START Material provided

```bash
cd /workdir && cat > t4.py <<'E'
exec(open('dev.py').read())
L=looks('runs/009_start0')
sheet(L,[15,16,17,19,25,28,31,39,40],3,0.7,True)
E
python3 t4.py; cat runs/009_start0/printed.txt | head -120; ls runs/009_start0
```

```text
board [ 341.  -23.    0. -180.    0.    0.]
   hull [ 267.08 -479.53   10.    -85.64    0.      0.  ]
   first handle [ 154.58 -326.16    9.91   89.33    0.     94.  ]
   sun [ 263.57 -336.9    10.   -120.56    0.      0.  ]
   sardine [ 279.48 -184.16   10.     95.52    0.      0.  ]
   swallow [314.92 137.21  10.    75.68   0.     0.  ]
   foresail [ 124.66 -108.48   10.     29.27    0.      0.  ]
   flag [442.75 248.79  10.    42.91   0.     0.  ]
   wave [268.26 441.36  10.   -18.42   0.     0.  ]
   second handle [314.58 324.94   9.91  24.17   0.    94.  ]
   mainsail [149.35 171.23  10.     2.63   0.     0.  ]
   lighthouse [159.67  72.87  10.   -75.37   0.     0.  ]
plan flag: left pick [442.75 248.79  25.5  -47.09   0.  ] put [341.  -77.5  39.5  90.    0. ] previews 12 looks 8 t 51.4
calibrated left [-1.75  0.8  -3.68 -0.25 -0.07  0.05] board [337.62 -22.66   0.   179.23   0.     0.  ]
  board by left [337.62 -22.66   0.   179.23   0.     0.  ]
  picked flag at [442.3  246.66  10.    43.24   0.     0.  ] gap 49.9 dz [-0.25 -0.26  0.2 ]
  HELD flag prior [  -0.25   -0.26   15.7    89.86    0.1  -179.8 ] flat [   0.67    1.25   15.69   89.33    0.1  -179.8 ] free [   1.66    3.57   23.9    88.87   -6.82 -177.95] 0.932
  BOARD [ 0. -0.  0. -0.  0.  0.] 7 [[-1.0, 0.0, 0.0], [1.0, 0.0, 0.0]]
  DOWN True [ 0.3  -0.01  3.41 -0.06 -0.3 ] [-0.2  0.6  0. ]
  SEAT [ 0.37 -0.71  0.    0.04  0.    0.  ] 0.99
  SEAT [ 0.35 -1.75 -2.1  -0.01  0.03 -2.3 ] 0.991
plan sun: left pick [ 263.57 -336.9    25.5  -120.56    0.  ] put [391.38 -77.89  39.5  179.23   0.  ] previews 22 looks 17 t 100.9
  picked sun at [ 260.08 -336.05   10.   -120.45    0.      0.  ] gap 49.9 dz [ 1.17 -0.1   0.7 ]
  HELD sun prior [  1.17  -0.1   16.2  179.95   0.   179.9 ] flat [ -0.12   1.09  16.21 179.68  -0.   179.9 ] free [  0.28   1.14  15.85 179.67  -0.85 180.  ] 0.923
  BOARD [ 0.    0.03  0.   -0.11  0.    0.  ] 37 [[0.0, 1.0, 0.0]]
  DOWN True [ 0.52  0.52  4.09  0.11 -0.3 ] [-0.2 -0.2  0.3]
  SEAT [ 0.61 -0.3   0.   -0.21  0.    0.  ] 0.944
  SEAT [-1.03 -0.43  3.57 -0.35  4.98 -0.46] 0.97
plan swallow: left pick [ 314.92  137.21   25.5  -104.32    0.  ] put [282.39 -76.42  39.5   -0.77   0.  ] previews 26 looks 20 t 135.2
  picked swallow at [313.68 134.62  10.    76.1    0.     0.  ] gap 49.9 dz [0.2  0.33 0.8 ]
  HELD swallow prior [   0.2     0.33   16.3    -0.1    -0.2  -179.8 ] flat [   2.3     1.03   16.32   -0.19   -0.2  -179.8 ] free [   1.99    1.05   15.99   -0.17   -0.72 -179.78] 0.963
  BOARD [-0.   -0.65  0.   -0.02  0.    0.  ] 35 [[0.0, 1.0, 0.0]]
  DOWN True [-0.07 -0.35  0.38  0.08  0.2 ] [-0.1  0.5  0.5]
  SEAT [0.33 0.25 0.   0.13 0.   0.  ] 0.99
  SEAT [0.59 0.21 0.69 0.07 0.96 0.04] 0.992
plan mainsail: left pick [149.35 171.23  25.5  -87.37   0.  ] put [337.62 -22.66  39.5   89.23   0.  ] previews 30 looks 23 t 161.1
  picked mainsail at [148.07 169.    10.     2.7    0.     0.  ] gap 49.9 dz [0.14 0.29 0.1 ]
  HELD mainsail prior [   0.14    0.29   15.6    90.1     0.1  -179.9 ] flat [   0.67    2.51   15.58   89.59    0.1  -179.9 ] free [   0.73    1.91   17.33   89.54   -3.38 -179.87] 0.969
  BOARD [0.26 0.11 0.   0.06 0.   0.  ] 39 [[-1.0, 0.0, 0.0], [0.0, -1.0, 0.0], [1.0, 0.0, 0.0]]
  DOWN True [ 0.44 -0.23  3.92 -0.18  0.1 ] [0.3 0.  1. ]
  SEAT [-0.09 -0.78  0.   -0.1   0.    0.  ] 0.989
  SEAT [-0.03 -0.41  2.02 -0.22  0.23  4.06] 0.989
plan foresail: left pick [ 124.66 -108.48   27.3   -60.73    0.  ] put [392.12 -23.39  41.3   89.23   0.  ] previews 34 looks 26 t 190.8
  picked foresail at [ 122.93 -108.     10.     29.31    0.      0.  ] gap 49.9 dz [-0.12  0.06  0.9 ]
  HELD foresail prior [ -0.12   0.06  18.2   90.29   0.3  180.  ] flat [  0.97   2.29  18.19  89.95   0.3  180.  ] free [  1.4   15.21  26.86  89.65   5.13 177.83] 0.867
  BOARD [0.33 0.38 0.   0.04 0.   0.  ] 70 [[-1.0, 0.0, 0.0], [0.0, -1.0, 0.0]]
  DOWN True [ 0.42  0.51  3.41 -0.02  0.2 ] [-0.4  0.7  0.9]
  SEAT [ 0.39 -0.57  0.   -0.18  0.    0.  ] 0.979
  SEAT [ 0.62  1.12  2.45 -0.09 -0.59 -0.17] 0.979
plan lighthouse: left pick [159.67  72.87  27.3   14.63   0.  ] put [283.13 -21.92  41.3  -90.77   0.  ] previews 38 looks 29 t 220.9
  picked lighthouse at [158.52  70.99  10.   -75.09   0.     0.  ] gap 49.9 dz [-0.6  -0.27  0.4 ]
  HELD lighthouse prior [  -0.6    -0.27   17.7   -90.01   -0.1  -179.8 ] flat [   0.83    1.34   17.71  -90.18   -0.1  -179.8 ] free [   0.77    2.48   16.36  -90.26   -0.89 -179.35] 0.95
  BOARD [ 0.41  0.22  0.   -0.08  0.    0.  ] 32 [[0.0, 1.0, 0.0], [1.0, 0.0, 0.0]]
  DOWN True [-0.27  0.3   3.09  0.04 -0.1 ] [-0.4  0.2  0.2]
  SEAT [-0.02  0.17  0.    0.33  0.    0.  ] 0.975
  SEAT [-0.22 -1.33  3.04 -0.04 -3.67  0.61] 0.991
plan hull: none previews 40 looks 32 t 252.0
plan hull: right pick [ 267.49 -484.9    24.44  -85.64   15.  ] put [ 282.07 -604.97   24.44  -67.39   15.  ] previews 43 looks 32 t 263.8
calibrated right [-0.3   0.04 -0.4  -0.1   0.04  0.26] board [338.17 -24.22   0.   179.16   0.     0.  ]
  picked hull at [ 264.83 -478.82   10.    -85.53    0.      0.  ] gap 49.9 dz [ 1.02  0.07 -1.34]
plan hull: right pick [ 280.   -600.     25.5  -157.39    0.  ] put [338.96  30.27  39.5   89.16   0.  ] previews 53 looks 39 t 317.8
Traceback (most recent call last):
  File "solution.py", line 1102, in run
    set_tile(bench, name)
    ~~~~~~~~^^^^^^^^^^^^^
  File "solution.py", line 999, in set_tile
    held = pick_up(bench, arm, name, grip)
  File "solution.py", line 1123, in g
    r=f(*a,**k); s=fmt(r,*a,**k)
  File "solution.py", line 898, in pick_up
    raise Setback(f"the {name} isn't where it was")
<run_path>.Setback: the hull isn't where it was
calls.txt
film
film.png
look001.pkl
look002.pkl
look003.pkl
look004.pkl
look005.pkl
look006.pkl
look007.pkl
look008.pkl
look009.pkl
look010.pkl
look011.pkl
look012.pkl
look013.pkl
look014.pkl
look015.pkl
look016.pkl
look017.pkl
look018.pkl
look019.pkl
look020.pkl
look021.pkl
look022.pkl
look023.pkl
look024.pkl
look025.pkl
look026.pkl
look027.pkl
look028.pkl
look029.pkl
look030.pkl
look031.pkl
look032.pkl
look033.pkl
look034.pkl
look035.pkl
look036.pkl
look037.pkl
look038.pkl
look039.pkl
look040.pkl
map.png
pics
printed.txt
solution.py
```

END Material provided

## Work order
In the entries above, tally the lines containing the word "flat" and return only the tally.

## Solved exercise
6